Penelusuran menemukan ratusan dokumen pemerintahan daerah yang memuat data pribadi bocor ke internet, termasuk alamat, email, nomor telepon, dan sampai nomor identitas resmi. Kebocoran tersebut terjadi saat dokumen terkait izin atau tanggapan warga atas rencana lokal diunggah ke situs resmi.

Beberapa dokumen bahkan memuat nomor burgerservicenummer (bsn). Temuan ini memicu kekhawatiran soal risiko penyalahgunaan data dan mendorong langkah perbaikan di sejumlah kota dan kabupaten.
Temuan dokumen berisi data sensitif
Pencarian terfokus mengungkap ratusan berkas yang menampilkan data pribadi warga. Dari keseluruhan temuan, ada 255 dokumen yang berisi bsns warga. Pada satu berkas milik pemerintah daerah Pijnacker-Nootdorp tercatat 43 bsns warga yang memberikan pendapat tentang sebuah proyek pembangunan baru; berkas itu juga menampilkan nama, alamat, alamat email, dan kadang nomor telepon.
Salah satu insiden lain terjadi musim panas lalu, ketika pemerintah daerah Midden-Delfland secara tidak sengaja memublikasikan sebuah dokumen yang memuat nama dan alamat 133 warga yang menentang pendirian sebuah asielzoekerscentrum (pusat penampungan pencari suaka). Publikasi itu menimbulkan kecemasan di kalangan warga, sehingga pemerintah daerah segera mengganti berkas tersebut dengan versi yang dianonimkan dan mengirim surat kepada yang bersangkutan.
Risiko penyalahgunaan dan peringatan otoritas
Otoritas perlindungan data menyoroti bahwa penggunaan bsns yang tidak perlu dapat memudahkan penipuan identitas dan bentuk penyalahgunaan data lainnya. Menurut pernyataan resmi, tidak ada alasan yang sah untuk memublikasikan bsns warga dalam dokumen publik; dalam banyak kasus penerbitan semacam itu dianggap sebagai sebuah kebocoran data.

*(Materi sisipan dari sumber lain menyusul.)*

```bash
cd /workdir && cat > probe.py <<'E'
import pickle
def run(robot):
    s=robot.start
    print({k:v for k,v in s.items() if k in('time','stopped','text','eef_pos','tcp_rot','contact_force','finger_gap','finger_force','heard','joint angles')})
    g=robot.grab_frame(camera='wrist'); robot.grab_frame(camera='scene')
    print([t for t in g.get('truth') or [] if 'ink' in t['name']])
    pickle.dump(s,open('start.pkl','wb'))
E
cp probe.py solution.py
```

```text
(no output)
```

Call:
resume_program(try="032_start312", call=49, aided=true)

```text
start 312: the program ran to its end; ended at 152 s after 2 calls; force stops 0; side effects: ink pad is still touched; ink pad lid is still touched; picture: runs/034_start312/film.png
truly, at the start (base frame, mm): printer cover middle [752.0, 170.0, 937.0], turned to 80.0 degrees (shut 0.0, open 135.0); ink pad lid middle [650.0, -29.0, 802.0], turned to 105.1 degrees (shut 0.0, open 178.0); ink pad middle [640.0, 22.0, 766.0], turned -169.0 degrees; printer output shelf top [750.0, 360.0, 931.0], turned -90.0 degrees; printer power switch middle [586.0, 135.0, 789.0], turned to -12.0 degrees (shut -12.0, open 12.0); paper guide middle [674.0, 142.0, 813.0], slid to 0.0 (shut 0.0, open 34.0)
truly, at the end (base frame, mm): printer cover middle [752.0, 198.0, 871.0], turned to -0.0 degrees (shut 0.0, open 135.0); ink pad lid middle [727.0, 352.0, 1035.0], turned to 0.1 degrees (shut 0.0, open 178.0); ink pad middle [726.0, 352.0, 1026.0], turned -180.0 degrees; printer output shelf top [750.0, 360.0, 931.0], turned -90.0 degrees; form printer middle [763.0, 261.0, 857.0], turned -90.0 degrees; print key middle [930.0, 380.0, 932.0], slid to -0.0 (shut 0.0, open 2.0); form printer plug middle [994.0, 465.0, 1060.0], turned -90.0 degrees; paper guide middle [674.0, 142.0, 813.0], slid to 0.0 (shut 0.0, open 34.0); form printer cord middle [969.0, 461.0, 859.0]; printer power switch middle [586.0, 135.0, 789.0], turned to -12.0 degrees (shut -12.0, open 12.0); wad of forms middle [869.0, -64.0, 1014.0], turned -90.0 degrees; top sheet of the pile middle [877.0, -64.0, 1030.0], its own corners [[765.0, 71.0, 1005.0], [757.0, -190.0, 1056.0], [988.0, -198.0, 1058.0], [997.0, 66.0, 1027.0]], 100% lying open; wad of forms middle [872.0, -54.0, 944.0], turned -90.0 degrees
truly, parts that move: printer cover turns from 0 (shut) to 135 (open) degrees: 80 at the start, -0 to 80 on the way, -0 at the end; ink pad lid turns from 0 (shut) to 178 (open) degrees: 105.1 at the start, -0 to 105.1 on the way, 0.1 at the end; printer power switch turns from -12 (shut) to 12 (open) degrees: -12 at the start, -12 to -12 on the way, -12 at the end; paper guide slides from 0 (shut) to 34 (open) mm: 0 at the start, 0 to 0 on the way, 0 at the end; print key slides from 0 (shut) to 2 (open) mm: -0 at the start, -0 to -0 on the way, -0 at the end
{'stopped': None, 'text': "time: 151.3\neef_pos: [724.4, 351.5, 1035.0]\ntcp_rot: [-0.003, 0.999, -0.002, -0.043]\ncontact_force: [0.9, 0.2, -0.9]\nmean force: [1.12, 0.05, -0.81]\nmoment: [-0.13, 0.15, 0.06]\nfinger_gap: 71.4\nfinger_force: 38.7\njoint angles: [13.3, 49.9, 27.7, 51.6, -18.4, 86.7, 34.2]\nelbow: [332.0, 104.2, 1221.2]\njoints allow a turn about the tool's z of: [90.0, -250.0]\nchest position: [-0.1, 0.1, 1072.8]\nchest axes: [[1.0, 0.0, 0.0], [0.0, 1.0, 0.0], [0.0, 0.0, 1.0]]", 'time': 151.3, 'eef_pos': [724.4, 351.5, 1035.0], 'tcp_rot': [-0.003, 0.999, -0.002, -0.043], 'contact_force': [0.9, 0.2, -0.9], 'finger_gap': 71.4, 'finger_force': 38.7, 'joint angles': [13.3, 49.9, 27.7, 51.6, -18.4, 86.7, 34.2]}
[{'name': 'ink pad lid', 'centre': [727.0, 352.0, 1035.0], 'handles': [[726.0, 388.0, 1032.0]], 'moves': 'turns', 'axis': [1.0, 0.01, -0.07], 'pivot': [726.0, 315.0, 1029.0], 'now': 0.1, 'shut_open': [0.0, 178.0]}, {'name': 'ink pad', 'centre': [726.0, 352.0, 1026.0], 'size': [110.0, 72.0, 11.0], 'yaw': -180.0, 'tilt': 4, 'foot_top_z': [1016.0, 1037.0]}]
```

Lebih jauh, otoritas itu mencatat bahwa kebocoran data tidak hanya terjadi ketika nomor identitas muncul, tetapi juga ketika alamat atau sekadar nama warga tercantum tanpa alasan yang kuat. Data menunjukkan lonjakan laporan: tahun ini otoritas menerima lebih dari 120 pengaduan dari pemerintah daerah tentang data yang tidak sengaja dipublikasikan, sementara tahun sebelumnya tercatat 75 laporan. Organisasi pengawas menyatakan kemungkinan masalah ini lebih luas daripada yang tercatat resmi.
Upaya perbaikan dan kendala teknis
Setelah temuan diungkap, pemerintah daerah diberitahukan dan sejak itu banyak berkas telah dihapus atau sedang ditangani. Asosiasi pemerintah daerah menyatakan hasil temuan dipandang serius dan menegaskan bahwa data pribadi harus dilindungi. Namun asosiasi juga menekankan bahwa proses menganonimkan jutaan dokumen merupakan pekerjaan besar dan tidak disertai anggaran terpisah untuk tugas itu.
Sejumlah pemerintah daerah melaporkan insiden kepada otoritas perlindungan data. Pemerintah Pijnacker-Nootdorp menyebut kejadian itu sebagai kesalahan manusia; dokumen langsung dibuat tidak dapat diakses dan laporan dibuat segera setelah kesalahan diketahui.
Banyak pemerintah daerah telah mengadopsi perangkat lunak yang secara otomatis menutupi data pribadi sebelum dokumen dipublikasikan, kemudian disusul pemeriksaan manual oleh staf. Namun menurut penyedia aplikasi sistem informasi dewan, aplikasi itu hanyalah alat; penyedia tidak bertanggung jawab atas isi yang diunggah oleh pengguna. Penyedia lain tidak menanggapi pertanyaan terkait langkah pencegahan terhadap kebocoran data.
Temuan ini menunjukkan celah praktik pengelolaan dokumen publik yang memerlukan perbaikan teknis dan prosedural, mulai dari pengecekan otomatis yang lebih ketat hingga kesadaran dan pelatihan staf. Sementara itu, otoritas perlindungan data dan banyak pemerintah daerah tetap berupaya memperbaiki dokumen yang terlanjur terpampang dan menindaklanjuti laporan yang masuk.
Pekerjaan pembersihan dan peningkatan prosedur masih berlangsung di banyak wilayah, dengan upaya untuk memastikan data warga terlindungi ketika dokumen harus dipublikasikan sesuai kewajiban keterbukaan informasi.